Мне такая перспектива была не по душе, и я решил по возможности от этого увильнуть. Признаюсь, я охотно отрекся бы от него, как уже открестился от его мировоззрения, но не знал иного пути сделать это, кроме как отказать ему в гостеприимстве, а пойти на это я не мог. Что-то — затрудняюсь сказать, что именно — в этом человеке таинственно привлекало меня. Была в нем какая-то милая детскость, которую, однако, никак нельзя было назвать недоразвитостью. В конце концов я решил, что, с одной стороны, перестану церемониться и буду говорить ему все, что думаю, с другой же — буду делать все, чтобы оградить его, — ну и себя, конечно, — от страшивших меня последствий.
Наконец я уснул, обдумывая экскурсию куда-нибудь повыше в горы. Это должно было занять остаток времени, которое — по моим расчетам, он собирался провести у меня, и удержать его от дальнейших исследований в области американской жизни, поскольку они могли привести — во всяком случае здесь, в гостинице, — к плачевным результатам. Меня разбудил стук в дверь, и, не глядя в ту сторону, я сонно пробормотал из глубины своей постели: «Войдите!»
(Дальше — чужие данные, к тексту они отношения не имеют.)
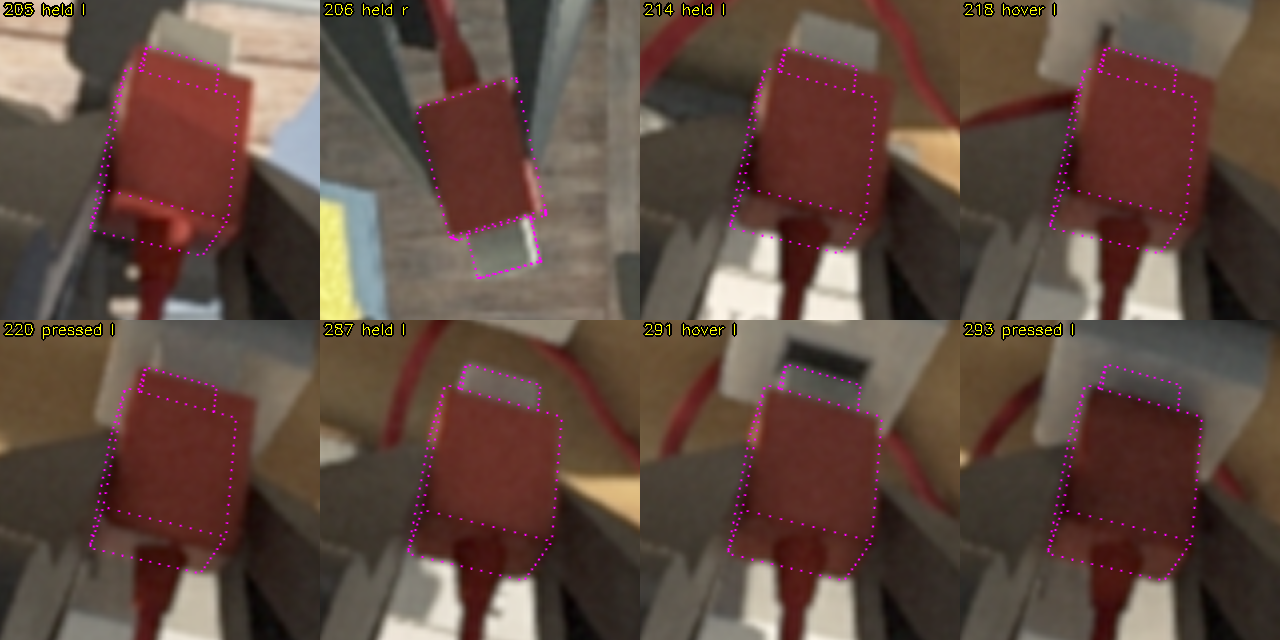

— Доброе утро! — отозвался низкий бархатистый голос альтрурца. Я отодрал голову от подушки и увидел, что он стоит, прислонившись к закрытой двери с моими ботинками в руках. — Ой, простите! Я разбудил вас. Я думал…
— Что вы, что вы! — сказал я. — Самое что ни на есть время. Но зачем вам было приносить мои ботинки? Вот уж ни к чему!
— Не без задней мысли, — ответил он. — Мне захотелось, чтобы вы меня похвалили. Как по-вашему, они ведь неплохо вычищены, в особенности для любителя? — Он подошел к кровати и стал поворачивать их в руках, так что они заиграли на свету, и улыбнулся, глядя на меня сверху вниз.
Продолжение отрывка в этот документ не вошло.